= Leona Chalmers =

Leona W. Chalmers was an American actress and writer who invented the first usable and available modern menstrual cup. She was also an actress and author who wrote the book The Intimate Side of a Woman’s Life.

==Biography==
Born in the early 1900s, Chalmers invented the menstrual cup out of a passion for bettering women's sexual health. Chalmers created her first version of the menstrual cup in 1937, shortly after the invention of the tampon. She sought to create a reusable menstrual product to compete with the existing disposable menstrual products on the market. Her invention was originally made with vulcanized rubber, and was considered to be a more comfortable and discreet alternative to the existing menstrual cup-like option.

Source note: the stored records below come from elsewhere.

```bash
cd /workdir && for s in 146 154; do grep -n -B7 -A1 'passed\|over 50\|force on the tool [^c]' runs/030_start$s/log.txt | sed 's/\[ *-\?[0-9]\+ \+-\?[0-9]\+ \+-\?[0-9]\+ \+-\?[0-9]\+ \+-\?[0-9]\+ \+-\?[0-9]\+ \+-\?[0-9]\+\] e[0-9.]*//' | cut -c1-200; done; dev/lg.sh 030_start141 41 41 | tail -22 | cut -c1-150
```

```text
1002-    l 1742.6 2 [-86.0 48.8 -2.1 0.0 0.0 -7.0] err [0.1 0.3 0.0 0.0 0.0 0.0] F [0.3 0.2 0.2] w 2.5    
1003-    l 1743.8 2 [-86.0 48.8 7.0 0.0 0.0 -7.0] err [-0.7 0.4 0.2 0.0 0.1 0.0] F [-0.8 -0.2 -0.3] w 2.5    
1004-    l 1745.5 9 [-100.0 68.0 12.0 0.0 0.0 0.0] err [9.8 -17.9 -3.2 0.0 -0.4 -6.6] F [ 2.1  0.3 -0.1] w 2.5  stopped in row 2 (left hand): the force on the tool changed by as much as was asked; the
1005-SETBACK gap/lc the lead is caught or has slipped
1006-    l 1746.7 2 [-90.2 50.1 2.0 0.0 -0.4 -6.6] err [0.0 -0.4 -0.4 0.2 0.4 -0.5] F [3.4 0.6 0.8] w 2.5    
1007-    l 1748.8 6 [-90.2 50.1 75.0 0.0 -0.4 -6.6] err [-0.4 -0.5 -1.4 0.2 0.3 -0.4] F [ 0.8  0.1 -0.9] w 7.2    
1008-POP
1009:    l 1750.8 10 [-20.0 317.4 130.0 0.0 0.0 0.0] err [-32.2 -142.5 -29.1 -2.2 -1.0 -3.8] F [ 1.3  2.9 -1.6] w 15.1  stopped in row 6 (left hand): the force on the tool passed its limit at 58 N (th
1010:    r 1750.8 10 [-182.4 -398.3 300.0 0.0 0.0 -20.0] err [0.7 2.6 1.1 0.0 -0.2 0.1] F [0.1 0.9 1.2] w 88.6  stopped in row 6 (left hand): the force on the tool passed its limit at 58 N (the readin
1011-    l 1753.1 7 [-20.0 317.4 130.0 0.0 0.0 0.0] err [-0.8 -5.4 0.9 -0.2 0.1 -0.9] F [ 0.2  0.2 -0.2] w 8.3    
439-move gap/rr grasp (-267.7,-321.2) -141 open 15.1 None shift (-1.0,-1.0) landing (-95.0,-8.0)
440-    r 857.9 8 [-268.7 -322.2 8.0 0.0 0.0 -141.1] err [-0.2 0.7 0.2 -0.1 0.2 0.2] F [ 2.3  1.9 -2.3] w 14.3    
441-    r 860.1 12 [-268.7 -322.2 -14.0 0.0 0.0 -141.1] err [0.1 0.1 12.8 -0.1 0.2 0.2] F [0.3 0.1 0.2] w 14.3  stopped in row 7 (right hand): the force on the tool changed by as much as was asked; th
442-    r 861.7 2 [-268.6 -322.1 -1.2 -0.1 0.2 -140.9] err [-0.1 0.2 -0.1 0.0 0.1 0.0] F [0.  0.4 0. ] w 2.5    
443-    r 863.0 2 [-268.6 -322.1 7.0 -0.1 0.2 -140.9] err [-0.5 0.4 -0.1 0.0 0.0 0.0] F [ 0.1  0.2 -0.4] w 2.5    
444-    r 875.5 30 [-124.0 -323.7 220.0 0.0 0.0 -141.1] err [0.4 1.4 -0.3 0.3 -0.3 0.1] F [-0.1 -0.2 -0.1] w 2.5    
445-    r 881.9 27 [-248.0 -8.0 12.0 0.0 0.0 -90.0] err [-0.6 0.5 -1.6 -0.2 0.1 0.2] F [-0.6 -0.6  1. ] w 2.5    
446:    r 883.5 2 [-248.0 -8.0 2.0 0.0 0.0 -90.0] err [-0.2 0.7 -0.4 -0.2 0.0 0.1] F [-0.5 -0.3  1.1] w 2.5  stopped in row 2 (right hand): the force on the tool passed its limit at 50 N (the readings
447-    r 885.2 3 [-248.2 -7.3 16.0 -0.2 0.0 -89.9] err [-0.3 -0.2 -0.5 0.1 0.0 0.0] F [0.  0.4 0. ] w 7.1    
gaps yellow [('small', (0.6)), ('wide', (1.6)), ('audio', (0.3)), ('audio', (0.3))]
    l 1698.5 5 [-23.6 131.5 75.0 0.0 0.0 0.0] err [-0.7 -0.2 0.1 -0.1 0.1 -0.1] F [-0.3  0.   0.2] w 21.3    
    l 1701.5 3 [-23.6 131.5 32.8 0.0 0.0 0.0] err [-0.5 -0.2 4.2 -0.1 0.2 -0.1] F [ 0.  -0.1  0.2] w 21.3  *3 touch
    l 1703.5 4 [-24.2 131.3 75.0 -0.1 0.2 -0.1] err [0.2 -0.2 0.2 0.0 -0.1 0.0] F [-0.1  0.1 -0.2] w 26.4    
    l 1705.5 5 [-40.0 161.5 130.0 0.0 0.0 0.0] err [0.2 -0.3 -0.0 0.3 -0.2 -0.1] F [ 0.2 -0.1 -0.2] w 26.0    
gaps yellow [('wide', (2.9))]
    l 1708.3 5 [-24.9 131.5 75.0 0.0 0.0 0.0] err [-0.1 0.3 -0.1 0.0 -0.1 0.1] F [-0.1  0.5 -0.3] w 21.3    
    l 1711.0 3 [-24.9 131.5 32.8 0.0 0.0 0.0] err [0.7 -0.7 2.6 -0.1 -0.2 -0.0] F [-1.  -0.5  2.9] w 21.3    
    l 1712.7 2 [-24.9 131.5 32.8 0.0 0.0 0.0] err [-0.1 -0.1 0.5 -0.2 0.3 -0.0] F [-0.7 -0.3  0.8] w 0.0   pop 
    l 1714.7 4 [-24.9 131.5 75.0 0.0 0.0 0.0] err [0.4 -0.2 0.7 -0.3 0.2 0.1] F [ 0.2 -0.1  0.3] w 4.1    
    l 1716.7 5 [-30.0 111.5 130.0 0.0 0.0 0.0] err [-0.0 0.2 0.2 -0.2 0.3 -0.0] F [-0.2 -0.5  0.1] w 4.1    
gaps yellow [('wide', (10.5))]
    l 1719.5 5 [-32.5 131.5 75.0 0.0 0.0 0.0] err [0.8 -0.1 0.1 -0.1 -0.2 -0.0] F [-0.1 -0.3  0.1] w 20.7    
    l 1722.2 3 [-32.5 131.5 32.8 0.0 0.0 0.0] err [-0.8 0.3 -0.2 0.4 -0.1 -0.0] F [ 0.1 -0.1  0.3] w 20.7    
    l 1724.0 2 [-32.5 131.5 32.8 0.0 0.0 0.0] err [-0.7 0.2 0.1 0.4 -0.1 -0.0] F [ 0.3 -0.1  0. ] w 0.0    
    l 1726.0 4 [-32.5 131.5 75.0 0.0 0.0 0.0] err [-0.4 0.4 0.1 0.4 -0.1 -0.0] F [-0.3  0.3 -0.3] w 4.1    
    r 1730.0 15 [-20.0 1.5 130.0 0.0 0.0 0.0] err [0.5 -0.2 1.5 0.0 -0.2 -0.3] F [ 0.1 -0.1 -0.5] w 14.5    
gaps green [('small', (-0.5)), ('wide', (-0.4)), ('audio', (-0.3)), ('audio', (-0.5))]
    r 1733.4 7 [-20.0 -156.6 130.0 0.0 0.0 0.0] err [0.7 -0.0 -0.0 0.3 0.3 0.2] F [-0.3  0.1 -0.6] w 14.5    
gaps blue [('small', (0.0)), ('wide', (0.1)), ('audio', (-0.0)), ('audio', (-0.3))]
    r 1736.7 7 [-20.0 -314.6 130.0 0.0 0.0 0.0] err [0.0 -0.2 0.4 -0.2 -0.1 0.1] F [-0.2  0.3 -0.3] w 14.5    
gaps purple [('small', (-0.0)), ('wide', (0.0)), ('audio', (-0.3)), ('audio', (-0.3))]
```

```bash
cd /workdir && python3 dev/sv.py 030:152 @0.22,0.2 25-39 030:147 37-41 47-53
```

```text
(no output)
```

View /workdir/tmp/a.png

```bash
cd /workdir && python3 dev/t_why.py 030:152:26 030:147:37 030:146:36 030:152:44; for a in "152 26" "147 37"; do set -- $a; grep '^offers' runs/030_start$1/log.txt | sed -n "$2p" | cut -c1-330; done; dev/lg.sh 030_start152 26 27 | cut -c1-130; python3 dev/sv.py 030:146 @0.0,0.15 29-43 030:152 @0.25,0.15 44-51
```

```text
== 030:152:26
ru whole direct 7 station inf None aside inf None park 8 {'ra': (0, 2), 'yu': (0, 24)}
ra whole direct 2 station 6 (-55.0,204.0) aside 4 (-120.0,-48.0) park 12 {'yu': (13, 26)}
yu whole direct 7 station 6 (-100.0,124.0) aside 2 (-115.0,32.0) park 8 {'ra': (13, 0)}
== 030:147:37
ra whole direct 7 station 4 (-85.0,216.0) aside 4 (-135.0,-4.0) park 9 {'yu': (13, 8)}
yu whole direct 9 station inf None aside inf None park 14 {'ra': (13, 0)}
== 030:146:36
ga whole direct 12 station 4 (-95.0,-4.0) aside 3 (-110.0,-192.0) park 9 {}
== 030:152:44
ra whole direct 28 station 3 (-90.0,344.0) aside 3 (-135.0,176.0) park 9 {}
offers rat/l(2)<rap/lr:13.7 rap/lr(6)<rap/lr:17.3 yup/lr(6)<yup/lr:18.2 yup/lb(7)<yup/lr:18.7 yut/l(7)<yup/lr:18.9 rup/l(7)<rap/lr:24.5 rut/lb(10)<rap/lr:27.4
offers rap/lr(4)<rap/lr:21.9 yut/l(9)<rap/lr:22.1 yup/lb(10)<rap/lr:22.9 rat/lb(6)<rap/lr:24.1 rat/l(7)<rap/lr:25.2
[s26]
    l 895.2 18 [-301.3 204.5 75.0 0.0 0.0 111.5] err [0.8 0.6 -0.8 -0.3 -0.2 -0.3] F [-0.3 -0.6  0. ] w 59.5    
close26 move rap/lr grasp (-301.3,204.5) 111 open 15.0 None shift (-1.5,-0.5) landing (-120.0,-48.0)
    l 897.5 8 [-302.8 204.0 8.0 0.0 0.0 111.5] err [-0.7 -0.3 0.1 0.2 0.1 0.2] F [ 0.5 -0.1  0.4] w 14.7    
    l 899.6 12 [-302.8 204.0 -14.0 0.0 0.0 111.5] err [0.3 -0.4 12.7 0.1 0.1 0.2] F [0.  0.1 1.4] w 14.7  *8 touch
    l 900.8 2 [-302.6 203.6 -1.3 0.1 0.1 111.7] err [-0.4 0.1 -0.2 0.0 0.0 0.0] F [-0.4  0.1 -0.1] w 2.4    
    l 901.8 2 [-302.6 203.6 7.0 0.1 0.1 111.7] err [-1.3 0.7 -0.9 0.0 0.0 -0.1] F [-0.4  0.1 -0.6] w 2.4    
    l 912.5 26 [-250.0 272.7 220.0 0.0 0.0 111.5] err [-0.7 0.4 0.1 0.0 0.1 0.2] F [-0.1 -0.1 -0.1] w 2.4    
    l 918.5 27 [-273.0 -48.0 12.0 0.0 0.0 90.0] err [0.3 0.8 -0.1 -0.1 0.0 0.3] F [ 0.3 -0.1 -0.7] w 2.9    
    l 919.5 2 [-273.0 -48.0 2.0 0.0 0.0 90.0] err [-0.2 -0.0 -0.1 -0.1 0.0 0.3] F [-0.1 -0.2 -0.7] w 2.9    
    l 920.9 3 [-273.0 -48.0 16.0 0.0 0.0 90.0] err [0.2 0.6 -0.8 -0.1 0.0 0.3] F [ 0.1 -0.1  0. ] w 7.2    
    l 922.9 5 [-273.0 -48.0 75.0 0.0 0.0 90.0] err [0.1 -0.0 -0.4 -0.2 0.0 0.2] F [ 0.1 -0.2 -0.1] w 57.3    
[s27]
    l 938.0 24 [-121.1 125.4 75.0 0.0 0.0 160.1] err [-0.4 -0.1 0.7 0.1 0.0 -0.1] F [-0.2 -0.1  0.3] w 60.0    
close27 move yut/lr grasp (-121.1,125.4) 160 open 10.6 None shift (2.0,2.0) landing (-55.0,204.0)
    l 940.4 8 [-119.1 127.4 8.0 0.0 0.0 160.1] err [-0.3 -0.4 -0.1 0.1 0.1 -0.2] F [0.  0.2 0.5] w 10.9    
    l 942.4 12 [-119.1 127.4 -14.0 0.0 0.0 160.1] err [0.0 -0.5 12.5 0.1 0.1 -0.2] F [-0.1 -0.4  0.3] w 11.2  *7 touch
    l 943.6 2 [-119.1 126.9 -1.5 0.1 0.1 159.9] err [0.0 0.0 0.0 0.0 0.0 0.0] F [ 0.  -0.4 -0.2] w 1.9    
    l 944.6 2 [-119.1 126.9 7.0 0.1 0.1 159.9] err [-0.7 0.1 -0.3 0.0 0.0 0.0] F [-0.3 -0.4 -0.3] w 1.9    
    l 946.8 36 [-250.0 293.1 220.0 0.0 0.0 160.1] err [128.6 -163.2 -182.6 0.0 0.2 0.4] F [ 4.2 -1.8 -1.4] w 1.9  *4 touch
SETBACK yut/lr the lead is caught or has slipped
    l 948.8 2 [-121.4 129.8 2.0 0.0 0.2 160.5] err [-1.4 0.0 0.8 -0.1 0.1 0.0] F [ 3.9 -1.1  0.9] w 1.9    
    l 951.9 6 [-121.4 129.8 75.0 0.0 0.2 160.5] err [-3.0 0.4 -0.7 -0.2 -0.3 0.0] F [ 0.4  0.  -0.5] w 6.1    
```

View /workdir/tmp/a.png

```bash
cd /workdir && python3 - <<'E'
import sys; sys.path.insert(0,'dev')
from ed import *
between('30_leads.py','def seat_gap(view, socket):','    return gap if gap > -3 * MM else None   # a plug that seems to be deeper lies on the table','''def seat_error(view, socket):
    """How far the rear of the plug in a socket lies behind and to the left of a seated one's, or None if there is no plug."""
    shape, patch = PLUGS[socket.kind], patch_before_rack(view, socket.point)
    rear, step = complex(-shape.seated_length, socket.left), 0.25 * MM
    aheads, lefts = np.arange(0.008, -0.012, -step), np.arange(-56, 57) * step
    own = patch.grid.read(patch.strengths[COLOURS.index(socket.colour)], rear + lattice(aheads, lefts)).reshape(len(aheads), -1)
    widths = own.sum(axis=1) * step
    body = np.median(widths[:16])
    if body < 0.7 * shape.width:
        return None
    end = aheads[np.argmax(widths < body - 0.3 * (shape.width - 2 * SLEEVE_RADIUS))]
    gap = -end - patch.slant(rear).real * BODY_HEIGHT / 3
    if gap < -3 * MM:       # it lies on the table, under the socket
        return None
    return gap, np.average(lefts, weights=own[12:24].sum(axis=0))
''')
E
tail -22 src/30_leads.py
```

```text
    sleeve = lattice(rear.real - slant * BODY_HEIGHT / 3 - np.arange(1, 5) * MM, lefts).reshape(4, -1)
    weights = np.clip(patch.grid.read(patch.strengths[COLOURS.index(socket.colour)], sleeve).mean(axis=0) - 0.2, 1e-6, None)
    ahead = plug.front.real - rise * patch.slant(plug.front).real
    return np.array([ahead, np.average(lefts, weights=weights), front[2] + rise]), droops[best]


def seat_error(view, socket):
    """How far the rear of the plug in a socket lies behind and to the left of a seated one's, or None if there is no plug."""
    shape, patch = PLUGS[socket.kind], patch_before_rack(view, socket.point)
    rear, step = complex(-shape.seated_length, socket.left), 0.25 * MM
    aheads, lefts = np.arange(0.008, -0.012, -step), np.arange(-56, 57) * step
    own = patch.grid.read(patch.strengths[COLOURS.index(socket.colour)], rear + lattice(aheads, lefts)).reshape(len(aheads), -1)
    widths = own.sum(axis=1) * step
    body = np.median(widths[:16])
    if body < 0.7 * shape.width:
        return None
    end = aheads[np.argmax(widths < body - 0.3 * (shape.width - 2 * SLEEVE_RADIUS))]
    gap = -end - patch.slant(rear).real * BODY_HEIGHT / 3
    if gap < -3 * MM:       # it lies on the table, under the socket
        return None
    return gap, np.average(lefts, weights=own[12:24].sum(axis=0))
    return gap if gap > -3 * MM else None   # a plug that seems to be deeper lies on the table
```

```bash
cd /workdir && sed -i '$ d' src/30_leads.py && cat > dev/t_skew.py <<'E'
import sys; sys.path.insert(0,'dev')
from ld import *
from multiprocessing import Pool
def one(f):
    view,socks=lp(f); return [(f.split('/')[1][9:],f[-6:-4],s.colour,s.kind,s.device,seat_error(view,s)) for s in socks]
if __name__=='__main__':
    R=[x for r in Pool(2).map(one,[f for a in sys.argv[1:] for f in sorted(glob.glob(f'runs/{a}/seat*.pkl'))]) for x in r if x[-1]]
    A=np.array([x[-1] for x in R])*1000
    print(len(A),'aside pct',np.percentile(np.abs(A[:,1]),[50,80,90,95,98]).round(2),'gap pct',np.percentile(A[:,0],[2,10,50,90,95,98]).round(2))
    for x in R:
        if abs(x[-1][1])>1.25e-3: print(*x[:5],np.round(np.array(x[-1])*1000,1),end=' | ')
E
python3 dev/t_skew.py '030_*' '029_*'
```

Chalmers set out to create a solution to menstrual products that centered around women's comfort. Previous cup like devices were medieval and quite mechanical, like the Catamenial Sack, which was patented in the 1860s but never made it to market due to low interest from the market. What Chalmers wanted to do was create a product that was more comfortable and easier to use than existing reusable menstrual products (tampons and pads were already on the market, but are considered disposable menstrual products).

Chalmers's product eventually went to market, but was not initially successful. Tampons and pads had been the popular menstrual product at the time, and women were comfortable and used to the mechanics of using a tampon. Learning how to use a new menstrual product wasn't something many women were looking for at the time. Furthermore, there was a huge stigma around period blood at the time, which led to many women not wanting to insert the device and have to handle period blood in the way a cup requires one to.

Another issue Chalmers faced a rubber shortage during was World War II, this caused her to stop production of her product. During this time, Chalmers redesigned the cup, patenting an updated design in the early 1950s. Chalmers eventually sold the patent and the company that bought it struggled to make it a success, because of a restriction on marketing (the words “vagina” and “menstruation” were illegal to use at the time) and continued taboo against menstruation. The product was eventually discontinued, and new iterations were introduced in the early 1990s. The cup's impact on society has been large, as it provides a longer lasting, sustainable alternative to disposable tampons and pads.

The menstruation cup is still in use today, and has gained a lot of popularity. Many people choose the cup due to its benefits to the environment: the purchase of one menstrual cup is equivalent to 2800 tampons! Furthermore, the cup lasts longer than tampons, allowing for 12 hour wear compared to 8 hours. Overall, the innovation Chalmers set out to create still exists today, and was a stepping stone for female created menstrual products.